A questão dos salários baixos já era uma condicionante no turismo antes da pandemia. “Em Portugal ganha-se pouco. O que devemos sobretudo fazer é criar condições de remunerar melhor quem merece”, sustentou o presidente da Vila Galé.
“Os salários já estão a aumentar, sobretudo com processos de transferência que estão a verificar-se de pessoal de uns hotéis para outros”, referiu Raul Martins, presidente da AHP. O presidente da associação lembrou que uma subida generalizada de salários levaria inevitavelmente a um aumento de preços nos hotéis. “E 40% do nosso mercado é interno. Suportaria que vendêssemos quartos muito mais caros?”, questionou.
“O turismo não tem futuro se não tiver pessoas”, lembrou Cristina Siza Vieira, presidente executiva da AHP, frisando que “a adaptação aos novos tempos mexe profundamente com a forma como até aqui se fazia a contratação, é uma revolução. A situação já não é os trabalhadores a adaptarem-se às empresas, é as empresas a terem de se adaptar aos trabalhadores “.
“EMPREGADOS DE MESA NÃO PODEM SER SÓ CARREGADORES DE PRATOS”
Como recrutar? Que adaptações as empresas têm de fazer para captar e reter os trabalhadores pós-pandemia?
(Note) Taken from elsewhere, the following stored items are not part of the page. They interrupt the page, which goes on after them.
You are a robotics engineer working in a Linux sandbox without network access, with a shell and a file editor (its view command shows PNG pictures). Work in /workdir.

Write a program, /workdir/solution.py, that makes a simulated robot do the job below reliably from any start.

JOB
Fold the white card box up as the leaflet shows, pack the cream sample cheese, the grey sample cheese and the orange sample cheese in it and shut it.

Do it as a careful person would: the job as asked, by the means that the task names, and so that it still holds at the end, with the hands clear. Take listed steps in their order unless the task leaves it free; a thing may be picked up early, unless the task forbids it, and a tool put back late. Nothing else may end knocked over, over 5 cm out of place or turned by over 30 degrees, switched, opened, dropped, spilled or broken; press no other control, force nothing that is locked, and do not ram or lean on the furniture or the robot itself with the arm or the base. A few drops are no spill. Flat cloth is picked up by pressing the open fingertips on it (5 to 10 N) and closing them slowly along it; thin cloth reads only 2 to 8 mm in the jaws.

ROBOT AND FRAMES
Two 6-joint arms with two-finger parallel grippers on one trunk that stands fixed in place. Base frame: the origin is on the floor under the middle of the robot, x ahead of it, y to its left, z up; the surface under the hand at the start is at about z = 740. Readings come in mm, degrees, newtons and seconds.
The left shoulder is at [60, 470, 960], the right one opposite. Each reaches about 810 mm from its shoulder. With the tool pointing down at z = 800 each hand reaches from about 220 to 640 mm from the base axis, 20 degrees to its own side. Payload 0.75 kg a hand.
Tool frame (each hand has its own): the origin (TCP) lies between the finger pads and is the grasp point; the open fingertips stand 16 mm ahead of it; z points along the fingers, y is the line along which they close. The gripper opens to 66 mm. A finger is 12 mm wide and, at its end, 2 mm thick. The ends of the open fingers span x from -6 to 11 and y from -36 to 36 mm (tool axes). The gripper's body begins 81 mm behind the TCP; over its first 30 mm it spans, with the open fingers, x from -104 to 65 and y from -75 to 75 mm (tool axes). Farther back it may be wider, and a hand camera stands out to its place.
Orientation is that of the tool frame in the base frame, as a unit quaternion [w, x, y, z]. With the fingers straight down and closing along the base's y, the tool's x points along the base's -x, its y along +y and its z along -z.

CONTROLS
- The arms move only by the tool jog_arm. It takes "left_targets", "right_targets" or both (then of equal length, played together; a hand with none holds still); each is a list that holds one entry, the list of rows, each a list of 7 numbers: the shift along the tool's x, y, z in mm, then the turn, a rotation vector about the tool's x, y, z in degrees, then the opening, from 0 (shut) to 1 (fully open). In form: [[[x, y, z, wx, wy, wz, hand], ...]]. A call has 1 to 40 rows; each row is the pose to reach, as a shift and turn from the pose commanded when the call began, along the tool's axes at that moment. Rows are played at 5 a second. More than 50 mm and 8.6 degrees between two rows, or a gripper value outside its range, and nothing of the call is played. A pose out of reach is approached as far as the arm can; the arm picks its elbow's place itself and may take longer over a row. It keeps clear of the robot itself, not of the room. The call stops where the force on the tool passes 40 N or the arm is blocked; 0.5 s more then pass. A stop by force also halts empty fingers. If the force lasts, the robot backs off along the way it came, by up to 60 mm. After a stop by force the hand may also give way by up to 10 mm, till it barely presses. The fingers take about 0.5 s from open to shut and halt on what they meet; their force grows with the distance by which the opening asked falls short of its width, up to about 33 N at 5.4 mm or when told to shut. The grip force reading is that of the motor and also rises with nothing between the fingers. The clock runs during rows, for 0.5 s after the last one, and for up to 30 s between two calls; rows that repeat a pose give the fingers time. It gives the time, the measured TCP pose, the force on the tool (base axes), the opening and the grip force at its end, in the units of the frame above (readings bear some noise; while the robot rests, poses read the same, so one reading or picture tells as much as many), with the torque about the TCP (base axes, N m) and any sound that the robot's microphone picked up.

Foram os temas de sinopse que o painel do congresso dedicado ao ‘capital humano’ se propôs abordar.
“A matéria-prima principal do nosso sector são as pessoas. Se somos tão bons e recebemos tantos prémios, porque não fazer uma subida de preços em linha com a qualidade do que oferecemos em termos de produto?”, destacou Marta Sotto-Mayor, formadora e consultora em hotelaria. “Haja a coragem de cobrar o que vale o produto das nossas organizações, sem medo de perder os clientes”.
Mas este objetivo implica uma viragem total na forma como os trabalhadores são encarados pelas empresas turísticas que os empregam. “Os decisores não podem ter empregados de mesa que são só carregadores de pratos, na verdade eles ajudam a vender a gastronomia ou os vinhos, e podem contribuir muito para o aumento da rentabilidade”, sustentou a formadora. “Todos pedimos turistas de qualidade, que pagam bem, e não poderão sentir essa qualidade com um mero carregador de pratos”.
Perante o atual problema de falta de mão-de-obra, e a fuga de trabalhadores para outros sectores que se acentuou com a pandemia, Marta Sotto-Mayor advertiu que de nada serve os hoteleiros “deitarem as mãos à cabeça”, e que “novos problemas não podem ser resolvidos com as velhas respostas”.
O caminho para “a retenção e capacitação de pessoas” no turismo passa também pela componente do “salário emocional “, ou seja, programa de benefícios, incluindo seguros de saúde ou mesmo inscrição em ginásios, adoptados ao perfil de cada trabalhador – até porque as funções de turismo são tradicionalmente mal pagas, mas exigentes a nível de horários, indicaram especialistas ouvidos neste painel.
“Vamos ter de investir muito dinheiro (na captação e formação de recursos humanos), mas tem de ser canalizado para as pessoas que efetivamente queremos reter, e cada vez mais há que dar valor à remuneração variável “, apontou Rita Almada, gestora no grupo Sonae de ‘people analytics’, ferramenta de apoio à gestão na tomada de decisões sobre recursos humanos.
“Falamos de escassez de mão-de-obra, num momento de pressão das empresas para geração de valor e que obriga a um controle de custos mais apertado, e na verdade estamos a viver uma guerra de captação de talentos “, concluiu.